Indeed, the missionaries' support for the idea of Arab independence, centered as it was on Syria rather than Palestine, was not necessarily inconsistent with support for Zionism. In an era in which it was judged appropriate for the Western world to determine the political reordering of the East, the possible inconvenience of fitting a Jewish national home into the small piece of Arab land that was Palestine would most likely have gone wholly unnoticed even by the most Arabophile of missionaries. As ever, the Arabs of Palestine fit into virtually no one's calculations.

Zionism and Woodrow Wilson's principle of self-determination were never really reconcilable.
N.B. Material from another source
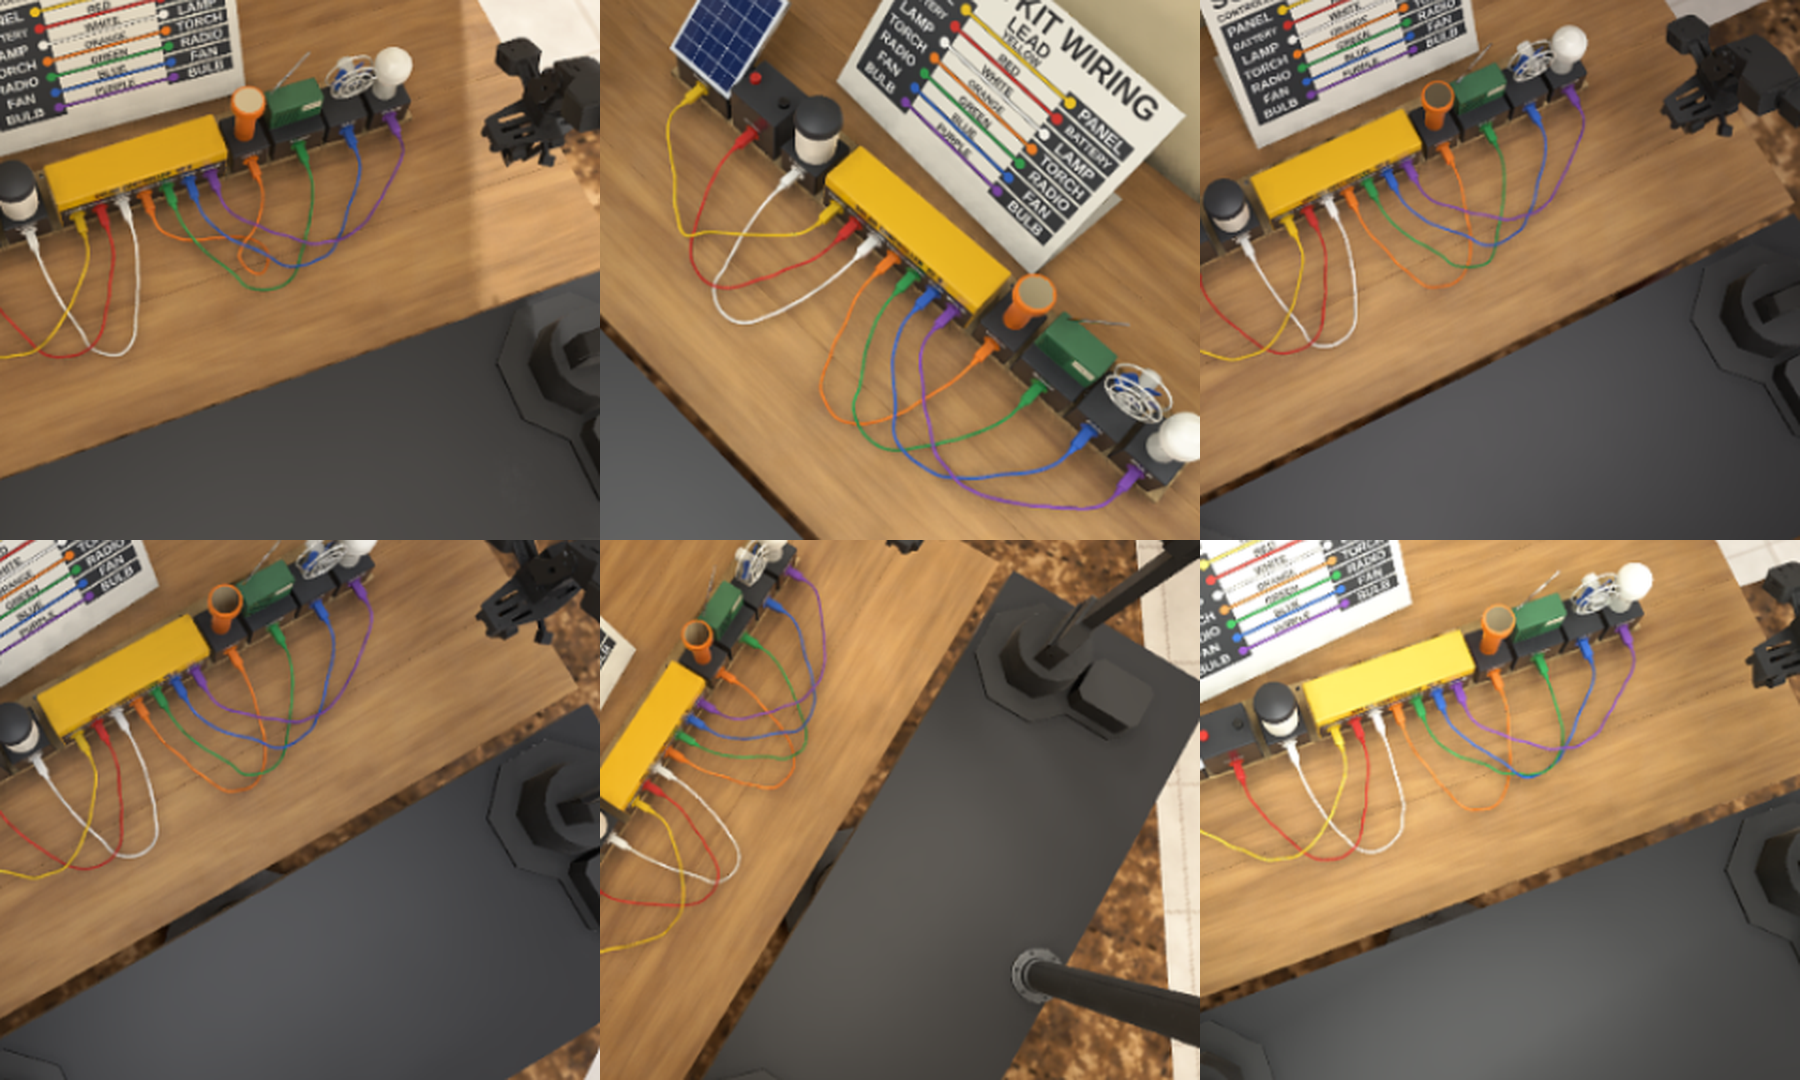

Self-determination was rooted in an ingrained U.S. aversion to colonialism that viewed the domination of other peoples as unethical, as well as in the pragmatic belief that political stability throughout the world would be better assured if subjugated peoples were freed from colonial domination. This was not a workable proposition with regard to Palestine, however. The impossibility of ever reconciling Zionism, which proposed to form a more or less exclusively Jewish homeland or state, with self-determination for Palestine's established Arab population has always since Wilson's day forced the United States into an ambivalent position about the universal application of this anticolonial principle.[10]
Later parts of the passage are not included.